Scientific classification
- Kingdom: Plantae
- Clade: Tracheophytes
- Clade: Angiosperms
- Clade: Eudicots
- Clade: Rosids
- Order: Fabales
- Family: Fabaceae
- Subfamily: Caesalpinioideae
- Clade: Mimosoid clade
- Genus: Acacia
- Species: A. castanostegia
- Binomial name: Acacia castanostegia Maslin
- Synonyms: Acacia aff. pachypoda [P43] (K.R.Newbey 5820); Racosperma castanostegium (Maslin) Pedley;

= Acacia castanostegia =

- Genus: Acacia
- Species: castanostegia
- Authority: Maslin
- Synonyms: Acacia aff. pachypoda [P43] (K.R.Newbey 5820), Racosperma castanostegium (Maslin) Pedley

Species of legume

Acacia castanostegia is a species of flowering plant in the family Fabaceae and is endemic to an area in the southwest of Western Australia. It is a dense, rounded, glabrous and prickly shrub with many branches, linear phyllodes, spherical heads of cream-coloured flowers, and linear to flattened, thinly leathery to thinly crust-like pods.

==Description==
Acacia castanostegia is a dense, spreading, glabrous and prickly shrub that typically grows up to 50 cm high, 60 cm wide, has many branches and light grey bark. The branchlets are terete and have yellow ribs alternating with brown to light green and covered with a white loose surface. The phyllodes are linear, 11–29 mm long, 1.0–1.5 mm wide, straight or sometimes curved, rigid and sharply pointed. The flowers are arranged in a spherical head in axils, on a peduncle 3–4.5 mm long. There are conspicuous, overlapping brown bracts at the base of the heads. Each head has 6 to 8 cream-coloured flowers. Flowering occurs from June to October, and the pods are linear, round to flattened in cross section, thinly leathery to thinly crusty, dark grey-brown 30–80 mm long and 3.0–3.5 mm wide with oblong, dark brown seeds 3.0–3.5 mm wide with a creamy white, club-shaped aril.
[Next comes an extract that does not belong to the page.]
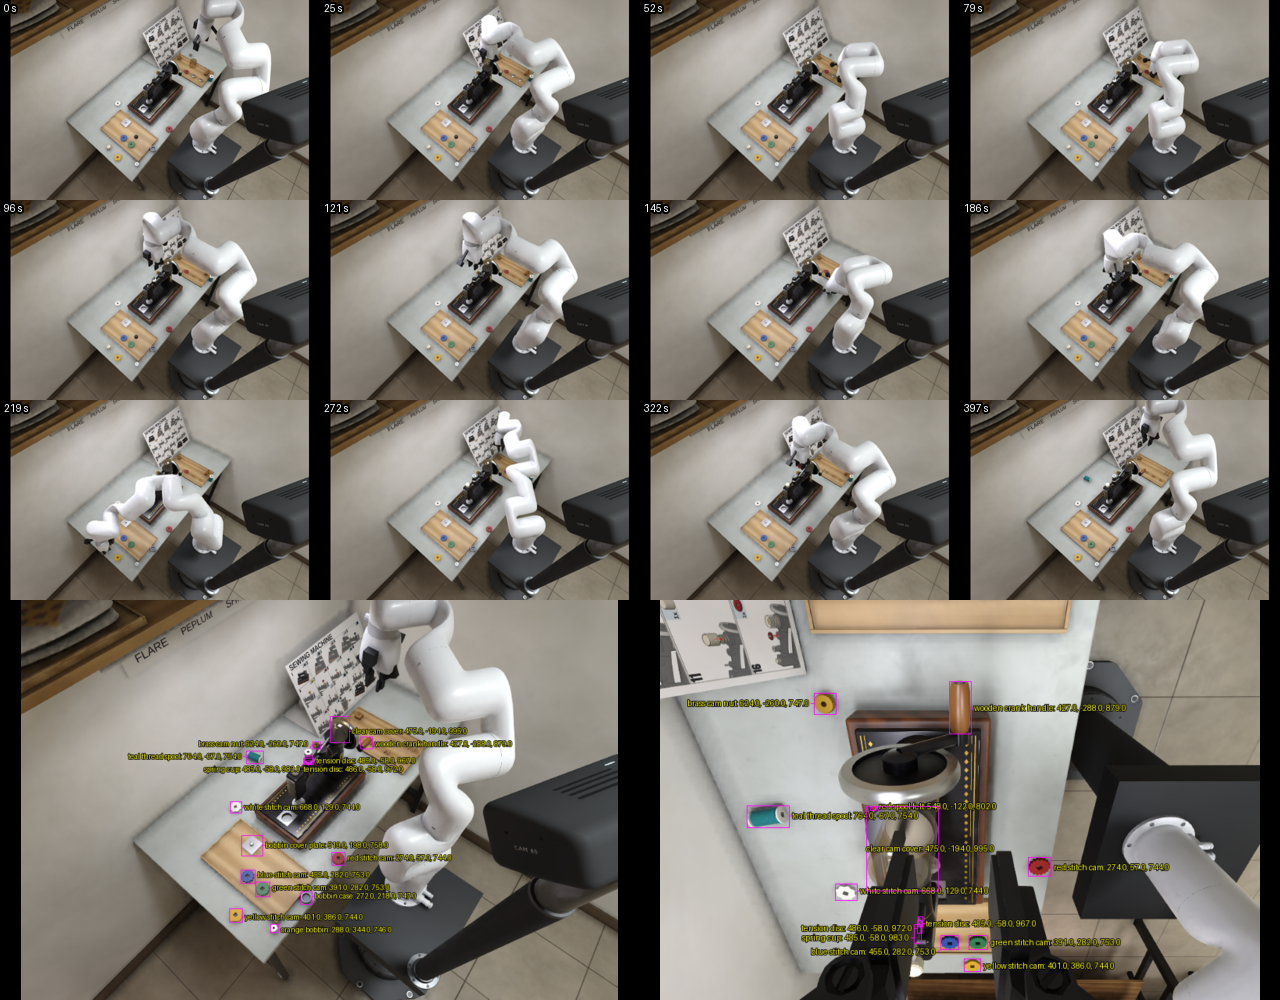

This wattle species is closely related to Acacia pachypoda.

==Taxonomy==
Acacia castanostegia was first formally described in 1999 by Bruce Maslin in the journal Nuytsia from specimens collected 18 km north of Mount Holland and 92 km south-south-east of Southern Cross by Ken Newbey in 1979. The specific epithet (castanostegia) means 'a chestnut brown shelter or cover', referring to the conspicuous brown bracts that enclose the young heads of flowers.

==Distribution and habitat==
This species of wattle grows in sand and gravelly soils in woodland, open scrub and heath in scattered locations in the Coolgardie and Mallee bioregions of south-western Western Australia.

==Conservation status==
Acacia castanostegia is listed as "not threatened" by the Government of Western Australia Department of Biodiversity, Conservation and Attractions.